VI. Бенефисный спектакль
Иван Александрович не был злопамятен; в десяти шагах от кафе-ресторана злополучного Фурно вы не нашли бы на лице его признака неудовольствия, он как будто забыл о происшедшей неприятности. Улыбка, появившаяся на губах его при виде двух дам, не покидала лица; на Невском проспекте в чертах Ивана Александровича появилось даже что-то восторженное; чем далее подвигался он вперед, тем менее можно было догадаться, чтобы, за три минуты, душа этого юноши подвержена была сильному потрясению. Прошу еще заметить, во всем этом не было тени принуждения, и, наконец, не для кого было подавлять настоящие свои чувствования: на Невском встречались лишь редкие пешеходы, да и тех едва можно было рассмотреть в густом сером тумане; наступавшие сумерки сырого осеннего вечера усиливали мрак; фонари только что зажигались.
Мгновенно вспыхнувший рожок газа за зеркальным окном, увешанным галстуками, невольно привел Свистулькину на мысль трех приятелей с ленточками на шее; за этим воспоминанием последовало бы, без сомнения, другое, менее приятное, если б он не поспешил войти в магазин; его вовлекло также отчасти и любопытство; хотелось осведомиться, много ли покупают галстуков в виде ленточек, в большом ли они ходу и как их называют. Название à la papillon, {Бабочкой (ред.).} сообщенное французом, не удовлетворило любопытства Ивана Александровича; он захотел испробовать на своей собственной шее действие ленточки и, пылкий, нетерпеливый во всех случаях жизни, приказал завернуть пару; расположение его духа сделалось вдруг как словно еще лучше, и встреться он при выходе из магазина с Слапачинским, я уверен, он дружески протянул бы ему руку.
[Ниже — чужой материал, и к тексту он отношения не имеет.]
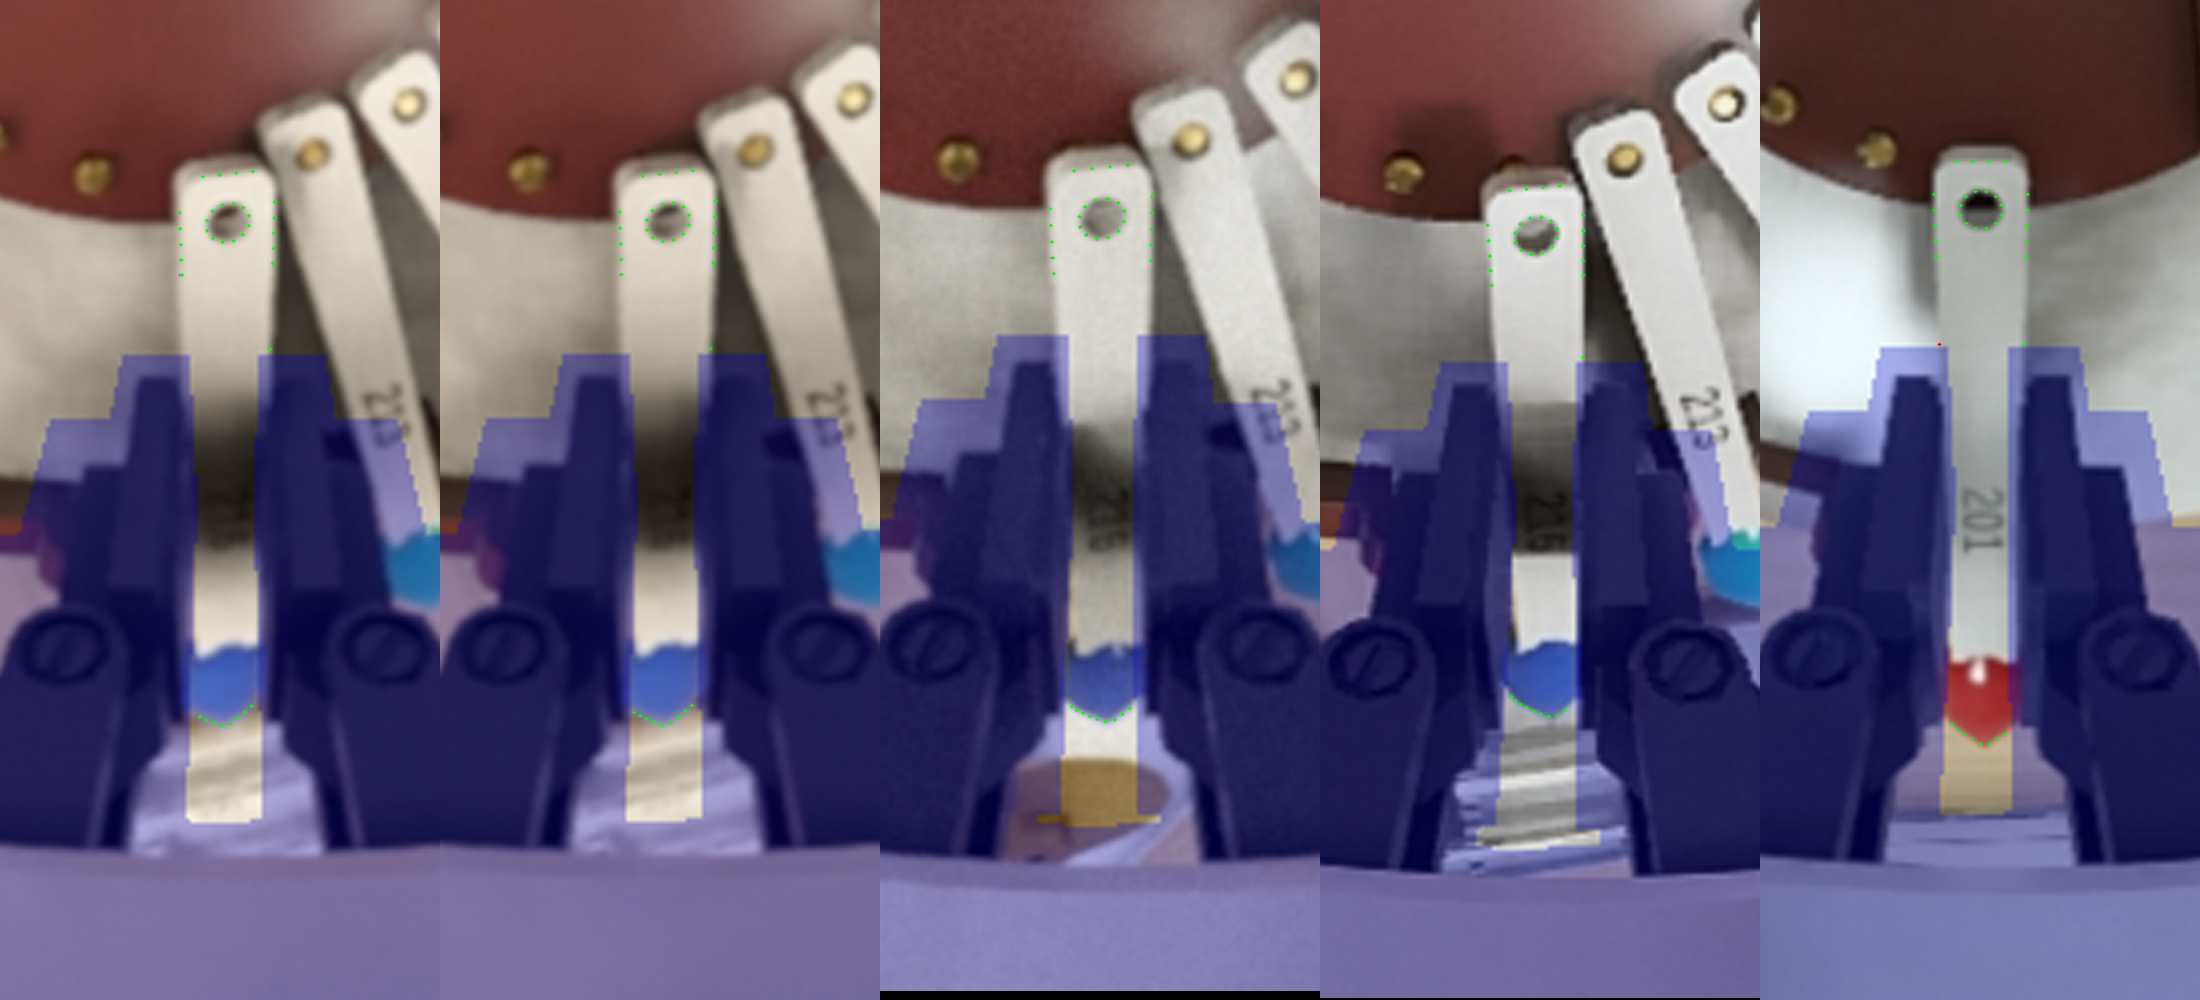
Скучно, однакож, на Невском в начале сумерек; куда деваться? В кафе Пассажа итти нет охоты, да и незачем! С тех пор как Иван Александрович познакомился с Беккерами, объявления о продающихся домах находят в нем равнодушного читателя. Что же делать?.. Куда деваться?.. Этакая скука!.. Размышляя таким образом, Свистулькин машинально перешел на другую сторону тротуара, против здания Публичной библиотеки, и так же машинально последовал за пешеходами, направлявшимися к Александрийскому театру.
Окна театра и арки, его окружающие, блистали огнями; подле заметно было некоторое движение: кой-где, в тусклых лучах света, прорезывающих туман и темноту, мелькали пешеходы, иногда даже целые семейства, прикрывающиеся одним зонтиком; по площади, кряхтя и фыркая, тащились извозчичьи клячи; все это, проходя или проезжая мимо лотков с яблоками, мимо извозчичьих дрожек, уже доставивших публику, направлялось к освещенным подъездам театра.
«Странно, как мало сегодня публики… почти ни одной кареты!» — сказал сам себе Иван Александрович.
Отсутствие карет тотчас же объяснилось, как только Свистулькин прочел при свете фонаря объявление о немецком спектакле. Афиша возвещала какой-то Abendunterhaltung {Вечер (ред.).} в пользу какой-то госпожи; затем следовал бесконечный ряд пьес, с названием каждого акта порознь: ein Trauerspiel {Трагедия (ред.).} в пяти актах: две Lustspiel, {Комедии (ред.).} каждая в двух действиях, две Posse { Шутки (ред.).} и две драматические Lecture {Чтения (ред.).} заканчивали Soirêe. {Вечер (ред.).}
Свистулькин знал по-немецки всего несколько слов; он, весьма натурально, ничего почти не понял из афиши, хотя прочел ее до конца.
«Все равно, — подумал он, — зайду в театр, послушаю музыку, погляжу на публику… между немками много хорошеньких… погляжу на актрис… ведь в театр ходят всегда скорее глазеть, чем слушать: все равно, значит, на каком бы языке ни была пьеса… главное дело, вечер пройдет все-таки во сто раз приятнее, чем дома… к Беккерам пойду завтра… О, завтра! Завтра — великий день!..»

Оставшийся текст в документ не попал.